According to Brian Kelly, LSU has reached the point of ‘conscious competence’ this season.
When Kelly threw out that phrase Monday afternoon in talking about the preparation for the SEC championship, he was referencing the standards set within this program and what it’s going to take for this group to level up. This team now understands the standards, knowing what to do and how to do it.
But it’s been tough for it to sink in with the Tigers daily, which has led to some of the up-and-down growing pains of this team. This isn’t unique to year one rebuilds but what has been pretty uncommon, particularly in a conference like the SEC, is for LSU to be so competitive this early on.
The purple and gold have beaten the likes of Alabama, Ole Miss, and Arkansas in their quest to clinch the SEC West. Those wins set expectations at a high that not many believed LSU could reach, making the disappointment of the Texas A&M loss all the more profound. It’s games like this last weekend that shed light on the next step for this program under Kelly’s leadership.
“We want to get to where it’s unconscious competence. We don’t have to think about it,” Kelly said. “It’s just we do it and we do it the right way every day. I think it’s still a process for us. They understand it a lot better. So I think that’s where that level is.

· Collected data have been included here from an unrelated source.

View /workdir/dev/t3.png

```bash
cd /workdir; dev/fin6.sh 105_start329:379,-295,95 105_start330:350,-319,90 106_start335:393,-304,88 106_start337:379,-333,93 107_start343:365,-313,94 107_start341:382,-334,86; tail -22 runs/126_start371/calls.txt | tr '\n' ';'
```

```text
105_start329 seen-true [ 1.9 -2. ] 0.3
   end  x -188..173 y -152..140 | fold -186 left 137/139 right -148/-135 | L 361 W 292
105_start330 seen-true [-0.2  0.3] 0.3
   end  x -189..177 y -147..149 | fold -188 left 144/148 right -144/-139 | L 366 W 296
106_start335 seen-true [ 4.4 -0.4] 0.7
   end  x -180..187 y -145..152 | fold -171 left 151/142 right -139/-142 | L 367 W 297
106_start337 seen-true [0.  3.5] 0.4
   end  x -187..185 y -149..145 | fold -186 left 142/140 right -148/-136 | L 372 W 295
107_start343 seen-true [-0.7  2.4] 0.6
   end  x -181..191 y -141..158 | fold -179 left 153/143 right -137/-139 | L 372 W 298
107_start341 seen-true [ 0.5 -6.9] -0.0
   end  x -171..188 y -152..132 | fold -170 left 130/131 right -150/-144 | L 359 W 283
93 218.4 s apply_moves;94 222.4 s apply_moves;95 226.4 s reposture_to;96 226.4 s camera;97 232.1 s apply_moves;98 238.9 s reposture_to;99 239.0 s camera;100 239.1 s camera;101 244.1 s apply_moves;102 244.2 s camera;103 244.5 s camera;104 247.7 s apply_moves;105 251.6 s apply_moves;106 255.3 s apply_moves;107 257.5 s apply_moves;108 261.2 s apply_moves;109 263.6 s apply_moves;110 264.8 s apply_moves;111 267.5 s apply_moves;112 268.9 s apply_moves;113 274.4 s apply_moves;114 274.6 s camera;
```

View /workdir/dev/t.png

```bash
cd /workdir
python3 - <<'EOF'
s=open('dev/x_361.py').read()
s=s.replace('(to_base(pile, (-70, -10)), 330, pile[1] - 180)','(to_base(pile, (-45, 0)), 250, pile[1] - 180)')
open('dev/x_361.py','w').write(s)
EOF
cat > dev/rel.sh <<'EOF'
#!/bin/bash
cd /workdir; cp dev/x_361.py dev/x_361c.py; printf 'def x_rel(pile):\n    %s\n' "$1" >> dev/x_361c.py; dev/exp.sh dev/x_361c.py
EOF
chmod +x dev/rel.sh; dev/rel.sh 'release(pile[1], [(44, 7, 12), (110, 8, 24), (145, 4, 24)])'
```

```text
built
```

But we still have another level to go.”
LSU didn’t have that ‘unconscious competence’ Saturday against Texas A&M, where a week of preparation ultimately failed come game time. That’s been consistent in Kelly’s message to the team for much of the last several days.
This team can’t fall out of bed on Saturdays and beat the kind of teams it’ll face in the SEC week in and week out. The Tigers rely so much on the traits that it takes to prepare to win these tight games and sometimes that doesn’t translate into performance.
That’s where the next level of the process comes in and why a game like this weekend against the No.1 Georgia Bulldogs comes into play. This is a significant matchup on so many levels but one of the most crucial is to see how this program looks come postseason time.
How this group shrugs off the disappointment of not getting to compete for a college football playoff spot while simultaneously understanding that an SEC championship win is a huge step to ‘graduating champions’ is a significant point of view.
“I think it would be something that we would all feel great about in our first year here at LSU, but I think overall it’s hard to win SEC Championships. It’s so hard,” Kelly said. “There’s so many good teams. We’ve just talked about how you have to play week to week in the regular season, but to get there and then win it all — that’s why somebody asked me yesterday about do you think that if they expand the playoffs that an SEC Championship would be devalued, and I said, absolutely not; you don’t know what you have to go through to actually get here, and that’s why I think it would never be devalued and would be such a huge thing for this football program.”
The value of winning this game is astronomically important to an LSU team looking to build credibility not just in the conference and college football world but on the recruiting trail as well. All of these recruits will be tuned into this game to see how this team responds Saturday against a Bulldogs team the Tigers will be directly recruiting against in the future.
This is a national stage for college football unlike many others outside of the playoff. If LSU can compete and continue to build on the standards set by Kelly and this staff, there’s a lot of momentum heading into the offseason.